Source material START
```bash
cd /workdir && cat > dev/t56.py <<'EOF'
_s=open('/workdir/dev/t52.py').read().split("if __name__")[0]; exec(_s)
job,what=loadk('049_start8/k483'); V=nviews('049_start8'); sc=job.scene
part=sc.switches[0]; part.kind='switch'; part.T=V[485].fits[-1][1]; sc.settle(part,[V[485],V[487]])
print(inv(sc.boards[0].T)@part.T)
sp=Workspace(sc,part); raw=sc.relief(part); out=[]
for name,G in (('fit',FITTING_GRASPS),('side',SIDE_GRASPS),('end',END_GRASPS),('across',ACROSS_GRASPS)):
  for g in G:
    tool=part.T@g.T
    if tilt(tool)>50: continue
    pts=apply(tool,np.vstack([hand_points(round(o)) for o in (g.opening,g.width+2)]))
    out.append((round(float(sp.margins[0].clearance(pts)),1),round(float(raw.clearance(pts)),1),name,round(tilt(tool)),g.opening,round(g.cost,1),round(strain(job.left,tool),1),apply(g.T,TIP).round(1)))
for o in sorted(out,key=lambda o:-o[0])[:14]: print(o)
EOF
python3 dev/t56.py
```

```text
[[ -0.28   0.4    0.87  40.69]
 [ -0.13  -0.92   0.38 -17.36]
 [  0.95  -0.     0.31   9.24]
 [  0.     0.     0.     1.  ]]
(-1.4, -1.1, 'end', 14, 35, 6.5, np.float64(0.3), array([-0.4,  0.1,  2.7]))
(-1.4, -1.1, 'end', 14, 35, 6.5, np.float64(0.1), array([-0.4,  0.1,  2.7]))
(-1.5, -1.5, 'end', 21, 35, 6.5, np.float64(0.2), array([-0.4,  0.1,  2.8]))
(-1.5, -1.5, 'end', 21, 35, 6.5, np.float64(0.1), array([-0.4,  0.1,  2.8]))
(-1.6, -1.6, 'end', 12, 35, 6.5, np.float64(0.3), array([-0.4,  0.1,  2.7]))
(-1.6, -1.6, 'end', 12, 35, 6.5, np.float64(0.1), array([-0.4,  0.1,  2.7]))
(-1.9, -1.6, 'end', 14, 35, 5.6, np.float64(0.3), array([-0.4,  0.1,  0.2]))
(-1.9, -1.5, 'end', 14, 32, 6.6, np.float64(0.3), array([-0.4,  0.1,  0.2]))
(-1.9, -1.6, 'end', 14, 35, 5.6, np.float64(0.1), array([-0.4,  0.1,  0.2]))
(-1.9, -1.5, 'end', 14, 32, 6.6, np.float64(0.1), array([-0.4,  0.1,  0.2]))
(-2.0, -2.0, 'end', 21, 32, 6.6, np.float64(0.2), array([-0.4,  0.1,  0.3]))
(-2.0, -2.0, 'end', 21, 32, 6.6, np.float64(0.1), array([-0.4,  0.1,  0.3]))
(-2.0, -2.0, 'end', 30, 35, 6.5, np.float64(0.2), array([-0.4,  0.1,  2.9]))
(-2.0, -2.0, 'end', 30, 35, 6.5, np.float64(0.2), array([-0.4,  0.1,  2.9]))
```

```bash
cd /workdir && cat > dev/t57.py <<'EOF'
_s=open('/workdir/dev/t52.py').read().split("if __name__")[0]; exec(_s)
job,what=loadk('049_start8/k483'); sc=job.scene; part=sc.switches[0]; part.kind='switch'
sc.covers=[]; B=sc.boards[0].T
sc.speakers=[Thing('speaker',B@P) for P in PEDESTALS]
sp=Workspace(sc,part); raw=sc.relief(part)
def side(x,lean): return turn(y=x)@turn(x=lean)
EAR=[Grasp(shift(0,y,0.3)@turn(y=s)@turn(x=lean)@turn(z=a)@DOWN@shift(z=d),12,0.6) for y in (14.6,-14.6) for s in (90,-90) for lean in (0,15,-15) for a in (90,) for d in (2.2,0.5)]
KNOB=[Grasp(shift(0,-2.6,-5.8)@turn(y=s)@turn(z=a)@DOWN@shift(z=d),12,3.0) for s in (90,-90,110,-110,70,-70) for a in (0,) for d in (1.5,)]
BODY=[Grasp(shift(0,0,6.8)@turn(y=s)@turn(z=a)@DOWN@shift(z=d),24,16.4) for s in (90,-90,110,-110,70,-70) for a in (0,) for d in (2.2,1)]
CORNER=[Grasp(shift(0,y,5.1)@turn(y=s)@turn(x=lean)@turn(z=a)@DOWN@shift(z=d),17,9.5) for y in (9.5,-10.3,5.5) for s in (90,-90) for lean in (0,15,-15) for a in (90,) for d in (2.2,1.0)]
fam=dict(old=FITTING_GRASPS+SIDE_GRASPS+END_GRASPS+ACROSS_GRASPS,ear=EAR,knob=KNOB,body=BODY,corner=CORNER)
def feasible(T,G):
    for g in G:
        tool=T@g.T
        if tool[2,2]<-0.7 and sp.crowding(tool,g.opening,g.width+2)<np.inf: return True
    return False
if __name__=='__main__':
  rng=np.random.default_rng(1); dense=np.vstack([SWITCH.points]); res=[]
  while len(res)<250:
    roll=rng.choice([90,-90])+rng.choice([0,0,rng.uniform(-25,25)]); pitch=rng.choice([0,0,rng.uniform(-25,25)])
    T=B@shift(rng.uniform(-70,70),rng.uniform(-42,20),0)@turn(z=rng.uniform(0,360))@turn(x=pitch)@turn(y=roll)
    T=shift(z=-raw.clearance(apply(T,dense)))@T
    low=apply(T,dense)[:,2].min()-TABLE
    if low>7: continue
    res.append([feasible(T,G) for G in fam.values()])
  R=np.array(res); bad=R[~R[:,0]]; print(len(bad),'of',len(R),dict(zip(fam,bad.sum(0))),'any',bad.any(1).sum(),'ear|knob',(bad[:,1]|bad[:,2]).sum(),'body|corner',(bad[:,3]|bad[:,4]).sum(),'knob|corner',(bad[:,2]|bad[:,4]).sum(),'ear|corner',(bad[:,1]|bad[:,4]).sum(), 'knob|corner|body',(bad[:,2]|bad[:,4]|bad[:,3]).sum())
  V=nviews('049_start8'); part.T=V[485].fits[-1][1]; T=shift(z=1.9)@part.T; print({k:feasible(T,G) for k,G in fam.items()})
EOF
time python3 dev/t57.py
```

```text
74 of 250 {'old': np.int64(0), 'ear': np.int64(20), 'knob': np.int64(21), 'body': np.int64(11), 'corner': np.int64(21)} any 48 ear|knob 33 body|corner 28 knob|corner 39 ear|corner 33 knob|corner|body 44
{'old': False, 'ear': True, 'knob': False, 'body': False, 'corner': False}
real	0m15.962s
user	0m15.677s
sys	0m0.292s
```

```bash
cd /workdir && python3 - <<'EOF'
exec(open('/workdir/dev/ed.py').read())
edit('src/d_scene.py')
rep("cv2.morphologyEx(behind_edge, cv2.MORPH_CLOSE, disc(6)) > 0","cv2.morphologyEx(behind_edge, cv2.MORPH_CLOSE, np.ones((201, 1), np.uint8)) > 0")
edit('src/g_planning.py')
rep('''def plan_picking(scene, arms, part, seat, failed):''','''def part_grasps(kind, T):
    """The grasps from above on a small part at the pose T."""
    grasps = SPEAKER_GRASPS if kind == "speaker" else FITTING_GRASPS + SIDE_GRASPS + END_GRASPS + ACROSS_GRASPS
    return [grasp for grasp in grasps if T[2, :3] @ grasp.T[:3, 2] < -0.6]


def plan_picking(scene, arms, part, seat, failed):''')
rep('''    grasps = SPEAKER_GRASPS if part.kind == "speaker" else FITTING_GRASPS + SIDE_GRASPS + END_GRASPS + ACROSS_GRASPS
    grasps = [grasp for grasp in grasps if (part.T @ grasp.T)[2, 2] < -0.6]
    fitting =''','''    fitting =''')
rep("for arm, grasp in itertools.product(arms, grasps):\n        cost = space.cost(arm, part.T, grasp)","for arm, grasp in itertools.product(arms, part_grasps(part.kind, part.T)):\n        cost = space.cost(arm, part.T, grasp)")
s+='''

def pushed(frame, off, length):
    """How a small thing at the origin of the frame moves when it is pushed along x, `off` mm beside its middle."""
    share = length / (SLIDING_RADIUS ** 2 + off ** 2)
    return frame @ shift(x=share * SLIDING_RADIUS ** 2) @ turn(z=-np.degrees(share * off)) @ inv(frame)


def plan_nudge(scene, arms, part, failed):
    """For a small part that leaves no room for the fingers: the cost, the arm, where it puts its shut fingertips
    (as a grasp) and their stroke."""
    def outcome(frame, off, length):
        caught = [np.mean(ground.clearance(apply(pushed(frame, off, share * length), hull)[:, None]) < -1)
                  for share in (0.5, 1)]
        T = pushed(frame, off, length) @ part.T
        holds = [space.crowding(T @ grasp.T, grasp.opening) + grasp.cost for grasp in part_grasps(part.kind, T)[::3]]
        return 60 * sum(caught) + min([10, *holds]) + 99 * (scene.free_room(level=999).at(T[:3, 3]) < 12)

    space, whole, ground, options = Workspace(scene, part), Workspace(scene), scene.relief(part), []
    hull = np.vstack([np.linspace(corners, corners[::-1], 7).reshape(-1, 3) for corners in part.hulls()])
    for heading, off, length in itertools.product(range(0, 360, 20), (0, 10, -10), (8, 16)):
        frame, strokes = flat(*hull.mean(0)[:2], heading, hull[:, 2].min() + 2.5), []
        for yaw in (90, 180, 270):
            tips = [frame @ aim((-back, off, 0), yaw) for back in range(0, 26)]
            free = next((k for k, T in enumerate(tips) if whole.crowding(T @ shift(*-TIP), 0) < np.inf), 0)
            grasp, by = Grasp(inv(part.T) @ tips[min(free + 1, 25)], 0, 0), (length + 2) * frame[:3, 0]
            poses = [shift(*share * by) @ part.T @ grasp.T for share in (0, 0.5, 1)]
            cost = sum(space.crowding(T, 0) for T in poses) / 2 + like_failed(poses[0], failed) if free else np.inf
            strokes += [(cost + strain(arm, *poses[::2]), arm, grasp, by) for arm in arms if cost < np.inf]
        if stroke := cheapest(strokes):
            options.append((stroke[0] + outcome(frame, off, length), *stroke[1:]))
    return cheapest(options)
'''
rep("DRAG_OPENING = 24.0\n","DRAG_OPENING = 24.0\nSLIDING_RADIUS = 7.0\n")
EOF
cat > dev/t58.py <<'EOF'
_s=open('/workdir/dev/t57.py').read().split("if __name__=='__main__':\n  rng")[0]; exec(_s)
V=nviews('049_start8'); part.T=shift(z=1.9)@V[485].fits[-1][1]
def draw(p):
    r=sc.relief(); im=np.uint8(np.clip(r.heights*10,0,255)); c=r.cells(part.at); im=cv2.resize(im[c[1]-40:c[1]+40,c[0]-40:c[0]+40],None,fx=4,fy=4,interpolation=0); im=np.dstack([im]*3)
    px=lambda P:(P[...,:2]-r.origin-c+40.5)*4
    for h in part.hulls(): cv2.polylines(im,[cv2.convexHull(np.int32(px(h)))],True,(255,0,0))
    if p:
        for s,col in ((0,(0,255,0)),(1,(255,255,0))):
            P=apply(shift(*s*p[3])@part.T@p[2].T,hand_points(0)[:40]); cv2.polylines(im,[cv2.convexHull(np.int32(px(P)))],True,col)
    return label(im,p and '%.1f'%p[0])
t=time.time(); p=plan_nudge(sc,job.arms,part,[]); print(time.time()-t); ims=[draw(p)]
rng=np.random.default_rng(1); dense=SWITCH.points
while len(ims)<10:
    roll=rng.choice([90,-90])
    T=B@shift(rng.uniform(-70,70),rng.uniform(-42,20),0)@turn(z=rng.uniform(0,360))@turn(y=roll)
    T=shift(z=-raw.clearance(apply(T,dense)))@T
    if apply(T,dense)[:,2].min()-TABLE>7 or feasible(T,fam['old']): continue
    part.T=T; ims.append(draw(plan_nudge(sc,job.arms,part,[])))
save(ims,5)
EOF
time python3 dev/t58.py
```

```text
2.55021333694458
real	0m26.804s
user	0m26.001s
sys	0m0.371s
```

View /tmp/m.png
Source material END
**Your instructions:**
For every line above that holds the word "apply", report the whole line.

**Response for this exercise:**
    pts=apply(tool,np.vstack([hand_points(round(o)) for o in (g.opening,g.width+2)]))
    out.append((round(float(sp.margins[0].clearance(pts)),1),round(float(raw.clearance(pts)),1),name,round(tilt(tool)),g.opening,round(g.cost,1),round(strain(job.left,tool),1),apply(g.T,TIP).round(1)))
    T=shift(z=-raw.clearance(apply(T,dense)))@T
    low=apply(T,dense)[:,2].min()-TABLE
        caught = [np.mean(ground.clearance(apply(pushed(frame, off, share * length), hull)[:, None]) < -1)
            P=apply(shift(*s*p[3])@part.T@p[2].T,hand_points(0)[:40]); cv2.polylines(im,[cv2.convexHull(np.int32(px(P)))],True,col)
    T=shift(z=-raw.clearance(apply(T,dense)))@T
    if apply(T,dense)[:,2].min()-TABLE>7 or feasible(T,fam['old']): continue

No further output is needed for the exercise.